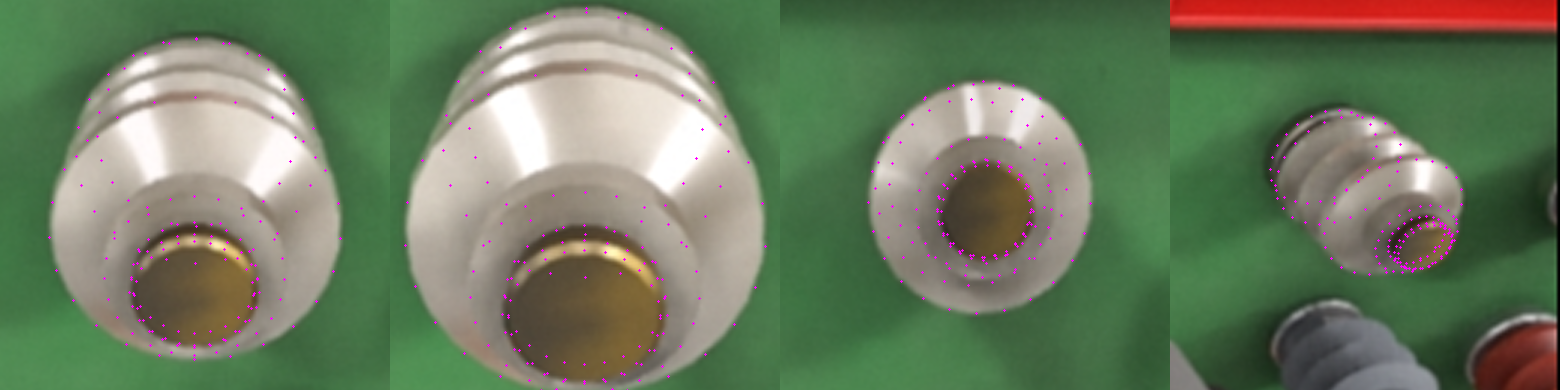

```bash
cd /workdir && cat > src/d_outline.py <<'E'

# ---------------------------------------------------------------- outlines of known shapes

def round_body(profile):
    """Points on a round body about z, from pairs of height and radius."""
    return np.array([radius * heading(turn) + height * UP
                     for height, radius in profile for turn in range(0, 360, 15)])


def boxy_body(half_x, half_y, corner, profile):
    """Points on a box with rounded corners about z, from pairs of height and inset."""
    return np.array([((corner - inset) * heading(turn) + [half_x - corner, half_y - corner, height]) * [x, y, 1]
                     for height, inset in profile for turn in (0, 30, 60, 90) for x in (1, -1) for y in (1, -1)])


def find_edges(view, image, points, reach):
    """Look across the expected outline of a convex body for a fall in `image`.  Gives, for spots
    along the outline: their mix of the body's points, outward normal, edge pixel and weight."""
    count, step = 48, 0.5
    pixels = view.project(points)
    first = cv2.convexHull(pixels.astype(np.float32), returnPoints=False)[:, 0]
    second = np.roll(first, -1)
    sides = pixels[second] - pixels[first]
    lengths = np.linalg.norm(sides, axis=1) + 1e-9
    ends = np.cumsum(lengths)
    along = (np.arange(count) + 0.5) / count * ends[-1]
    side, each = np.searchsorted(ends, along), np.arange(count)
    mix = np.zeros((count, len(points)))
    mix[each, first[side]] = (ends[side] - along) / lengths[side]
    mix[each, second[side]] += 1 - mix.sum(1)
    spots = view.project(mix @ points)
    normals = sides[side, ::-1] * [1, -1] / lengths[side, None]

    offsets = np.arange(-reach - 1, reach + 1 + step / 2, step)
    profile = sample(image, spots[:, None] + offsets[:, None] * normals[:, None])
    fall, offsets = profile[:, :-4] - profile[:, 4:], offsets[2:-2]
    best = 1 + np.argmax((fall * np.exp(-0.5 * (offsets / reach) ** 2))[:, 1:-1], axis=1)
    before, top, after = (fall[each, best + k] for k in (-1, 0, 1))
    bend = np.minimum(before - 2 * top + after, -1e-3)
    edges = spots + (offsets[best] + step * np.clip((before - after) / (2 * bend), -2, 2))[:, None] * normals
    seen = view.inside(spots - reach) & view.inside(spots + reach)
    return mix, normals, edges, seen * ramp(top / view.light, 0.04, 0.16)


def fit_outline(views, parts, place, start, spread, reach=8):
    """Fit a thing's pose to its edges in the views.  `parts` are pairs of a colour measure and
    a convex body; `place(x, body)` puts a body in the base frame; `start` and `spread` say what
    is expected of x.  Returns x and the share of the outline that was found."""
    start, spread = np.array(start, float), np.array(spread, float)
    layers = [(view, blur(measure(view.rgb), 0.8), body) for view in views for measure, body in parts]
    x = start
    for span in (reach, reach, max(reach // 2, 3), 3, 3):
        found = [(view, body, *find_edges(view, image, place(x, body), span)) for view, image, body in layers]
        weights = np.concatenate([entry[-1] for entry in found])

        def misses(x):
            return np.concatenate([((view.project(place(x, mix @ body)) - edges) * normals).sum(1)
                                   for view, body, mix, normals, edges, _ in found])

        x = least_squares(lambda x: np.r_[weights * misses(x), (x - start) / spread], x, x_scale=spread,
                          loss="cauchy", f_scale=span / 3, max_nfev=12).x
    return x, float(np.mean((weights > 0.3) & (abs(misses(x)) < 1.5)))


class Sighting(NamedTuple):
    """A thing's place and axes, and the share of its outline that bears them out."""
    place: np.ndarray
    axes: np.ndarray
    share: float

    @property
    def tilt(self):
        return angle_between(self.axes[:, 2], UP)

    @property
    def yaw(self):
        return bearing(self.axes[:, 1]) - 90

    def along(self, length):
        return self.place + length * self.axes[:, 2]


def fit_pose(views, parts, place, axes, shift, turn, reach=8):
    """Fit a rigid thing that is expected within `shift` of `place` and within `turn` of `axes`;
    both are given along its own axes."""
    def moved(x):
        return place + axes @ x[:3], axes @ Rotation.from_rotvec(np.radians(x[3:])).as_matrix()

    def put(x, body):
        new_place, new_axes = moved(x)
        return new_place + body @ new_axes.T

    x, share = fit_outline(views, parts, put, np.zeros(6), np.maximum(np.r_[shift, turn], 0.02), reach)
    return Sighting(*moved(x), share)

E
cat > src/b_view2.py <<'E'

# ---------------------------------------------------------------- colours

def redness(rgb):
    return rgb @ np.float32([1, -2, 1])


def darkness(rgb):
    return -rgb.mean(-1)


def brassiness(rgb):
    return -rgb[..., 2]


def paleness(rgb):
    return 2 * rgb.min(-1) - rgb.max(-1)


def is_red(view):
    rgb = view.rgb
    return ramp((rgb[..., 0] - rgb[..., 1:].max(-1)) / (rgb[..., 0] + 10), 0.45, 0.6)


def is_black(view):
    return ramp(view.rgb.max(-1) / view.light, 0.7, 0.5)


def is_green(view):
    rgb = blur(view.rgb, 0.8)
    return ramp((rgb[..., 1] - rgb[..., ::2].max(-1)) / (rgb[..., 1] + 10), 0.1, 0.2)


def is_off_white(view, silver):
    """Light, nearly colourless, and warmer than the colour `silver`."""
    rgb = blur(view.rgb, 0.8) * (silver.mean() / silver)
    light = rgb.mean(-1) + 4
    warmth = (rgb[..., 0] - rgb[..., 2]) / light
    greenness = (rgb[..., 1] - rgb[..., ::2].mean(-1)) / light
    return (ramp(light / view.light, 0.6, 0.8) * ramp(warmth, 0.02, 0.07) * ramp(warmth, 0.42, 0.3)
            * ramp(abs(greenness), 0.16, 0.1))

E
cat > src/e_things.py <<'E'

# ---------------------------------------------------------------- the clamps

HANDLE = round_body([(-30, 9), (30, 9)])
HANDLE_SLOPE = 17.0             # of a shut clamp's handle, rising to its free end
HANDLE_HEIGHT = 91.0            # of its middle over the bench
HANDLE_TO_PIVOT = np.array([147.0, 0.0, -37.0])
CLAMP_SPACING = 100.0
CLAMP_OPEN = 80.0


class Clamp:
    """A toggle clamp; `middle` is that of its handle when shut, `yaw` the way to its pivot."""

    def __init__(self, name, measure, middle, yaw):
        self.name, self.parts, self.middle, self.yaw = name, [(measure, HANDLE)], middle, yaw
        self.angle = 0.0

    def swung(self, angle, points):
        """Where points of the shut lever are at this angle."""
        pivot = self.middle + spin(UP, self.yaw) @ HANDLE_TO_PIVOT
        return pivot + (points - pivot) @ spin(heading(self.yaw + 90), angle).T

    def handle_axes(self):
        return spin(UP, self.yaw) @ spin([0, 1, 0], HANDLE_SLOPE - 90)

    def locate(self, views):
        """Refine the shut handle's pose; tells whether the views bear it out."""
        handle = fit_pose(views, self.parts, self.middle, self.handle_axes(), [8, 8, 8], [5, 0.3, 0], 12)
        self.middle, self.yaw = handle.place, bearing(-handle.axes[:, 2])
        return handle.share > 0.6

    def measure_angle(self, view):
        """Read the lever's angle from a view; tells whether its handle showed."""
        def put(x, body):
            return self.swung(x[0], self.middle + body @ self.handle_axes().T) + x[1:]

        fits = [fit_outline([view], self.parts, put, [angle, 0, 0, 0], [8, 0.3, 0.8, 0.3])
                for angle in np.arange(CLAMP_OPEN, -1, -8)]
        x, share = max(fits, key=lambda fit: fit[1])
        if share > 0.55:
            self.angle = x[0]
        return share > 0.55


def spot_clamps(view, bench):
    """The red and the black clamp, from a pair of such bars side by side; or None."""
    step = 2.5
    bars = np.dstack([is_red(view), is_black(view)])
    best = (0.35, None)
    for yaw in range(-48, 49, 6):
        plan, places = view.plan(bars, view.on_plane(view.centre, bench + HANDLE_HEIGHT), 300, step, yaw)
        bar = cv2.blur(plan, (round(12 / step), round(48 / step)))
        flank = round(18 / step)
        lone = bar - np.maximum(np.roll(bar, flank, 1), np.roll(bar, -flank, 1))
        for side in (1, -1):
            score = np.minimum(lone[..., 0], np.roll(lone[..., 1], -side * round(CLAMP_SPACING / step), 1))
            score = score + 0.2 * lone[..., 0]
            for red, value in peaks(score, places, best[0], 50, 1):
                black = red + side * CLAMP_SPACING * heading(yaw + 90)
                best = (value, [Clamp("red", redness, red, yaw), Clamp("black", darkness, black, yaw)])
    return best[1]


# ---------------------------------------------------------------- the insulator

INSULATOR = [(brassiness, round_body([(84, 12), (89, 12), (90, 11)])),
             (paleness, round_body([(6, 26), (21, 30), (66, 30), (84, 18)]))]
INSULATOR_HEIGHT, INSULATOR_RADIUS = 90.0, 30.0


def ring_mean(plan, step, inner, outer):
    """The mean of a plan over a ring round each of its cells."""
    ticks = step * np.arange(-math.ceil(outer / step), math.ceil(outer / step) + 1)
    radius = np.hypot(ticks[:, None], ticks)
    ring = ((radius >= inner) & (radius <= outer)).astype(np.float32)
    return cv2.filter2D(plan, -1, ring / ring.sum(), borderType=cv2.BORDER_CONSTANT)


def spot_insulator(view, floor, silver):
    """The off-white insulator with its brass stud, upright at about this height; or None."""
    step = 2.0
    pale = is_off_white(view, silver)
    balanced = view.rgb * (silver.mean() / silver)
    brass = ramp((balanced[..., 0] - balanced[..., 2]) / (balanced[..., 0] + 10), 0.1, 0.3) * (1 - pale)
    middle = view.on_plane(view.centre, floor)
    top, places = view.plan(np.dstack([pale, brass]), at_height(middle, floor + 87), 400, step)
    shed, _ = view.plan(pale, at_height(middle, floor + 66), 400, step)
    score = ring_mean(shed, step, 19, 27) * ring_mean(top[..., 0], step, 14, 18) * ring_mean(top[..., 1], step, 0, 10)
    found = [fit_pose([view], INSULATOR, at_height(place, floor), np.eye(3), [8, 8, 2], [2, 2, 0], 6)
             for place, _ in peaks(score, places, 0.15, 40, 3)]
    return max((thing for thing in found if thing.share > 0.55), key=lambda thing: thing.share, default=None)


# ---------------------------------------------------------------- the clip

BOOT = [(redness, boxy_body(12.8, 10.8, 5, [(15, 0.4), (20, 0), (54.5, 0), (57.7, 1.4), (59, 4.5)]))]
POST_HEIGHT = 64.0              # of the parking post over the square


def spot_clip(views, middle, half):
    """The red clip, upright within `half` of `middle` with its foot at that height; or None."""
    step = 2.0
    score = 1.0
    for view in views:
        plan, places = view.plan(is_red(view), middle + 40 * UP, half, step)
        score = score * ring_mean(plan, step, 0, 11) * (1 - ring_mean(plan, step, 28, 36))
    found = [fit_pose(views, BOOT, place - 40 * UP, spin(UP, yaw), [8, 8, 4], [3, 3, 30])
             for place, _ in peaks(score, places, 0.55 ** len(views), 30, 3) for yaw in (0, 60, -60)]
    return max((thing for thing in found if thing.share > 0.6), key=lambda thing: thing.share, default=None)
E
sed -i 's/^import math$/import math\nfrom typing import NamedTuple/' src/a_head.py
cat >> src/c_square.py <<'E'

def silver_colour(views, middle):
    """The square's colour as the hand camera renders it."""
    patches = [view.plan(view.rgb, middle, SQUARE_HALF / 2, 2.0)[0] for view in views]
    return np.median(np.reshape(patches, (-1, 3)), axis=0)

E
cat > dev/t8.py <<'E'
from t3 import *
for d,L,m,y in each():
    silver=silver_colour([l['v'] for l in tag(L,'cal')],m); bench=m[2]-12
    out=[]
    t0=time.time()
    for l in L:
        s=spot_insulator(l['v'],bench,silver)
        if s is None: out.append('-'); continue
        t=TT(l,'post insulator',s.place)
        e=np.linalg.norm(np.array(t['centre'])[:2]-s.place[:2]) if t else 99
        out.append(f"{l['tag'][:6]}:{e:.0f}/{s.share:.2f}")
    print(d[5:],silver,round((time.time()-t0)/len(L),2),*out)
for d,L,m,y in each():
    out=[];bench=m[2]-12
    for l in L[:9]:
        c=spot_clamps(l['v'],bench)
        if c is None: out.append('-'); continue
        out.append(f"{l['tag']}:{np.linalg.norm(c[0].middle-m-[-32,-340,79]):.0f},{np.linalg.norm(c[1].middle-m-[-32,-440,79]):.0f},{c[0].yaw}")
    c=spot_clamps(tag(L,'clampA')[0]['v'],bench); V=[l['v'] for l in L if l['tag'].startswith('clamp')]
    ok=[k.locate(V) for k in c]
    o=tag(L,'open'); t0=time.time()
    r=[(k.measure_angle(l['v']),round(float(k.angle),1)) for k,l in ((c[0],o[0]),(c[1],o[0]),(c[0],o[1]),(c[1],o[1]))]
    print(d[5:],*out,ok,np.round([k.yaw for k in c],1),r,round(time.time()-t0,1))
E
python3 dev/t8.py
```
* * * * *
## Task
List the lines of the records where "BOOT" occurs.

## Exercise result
BOOT = [(redness, boxy_body(12.8, 10.8, 5, [(15, 0.4), (20, 0), (54.5, 0), (57.7, 1.4), (59, 4.5)]))]
    found = [fit_pose(views, BOOT, place - 40 * UP, spin(UP, yaw), [8, 8, 4], [3, 3, 30])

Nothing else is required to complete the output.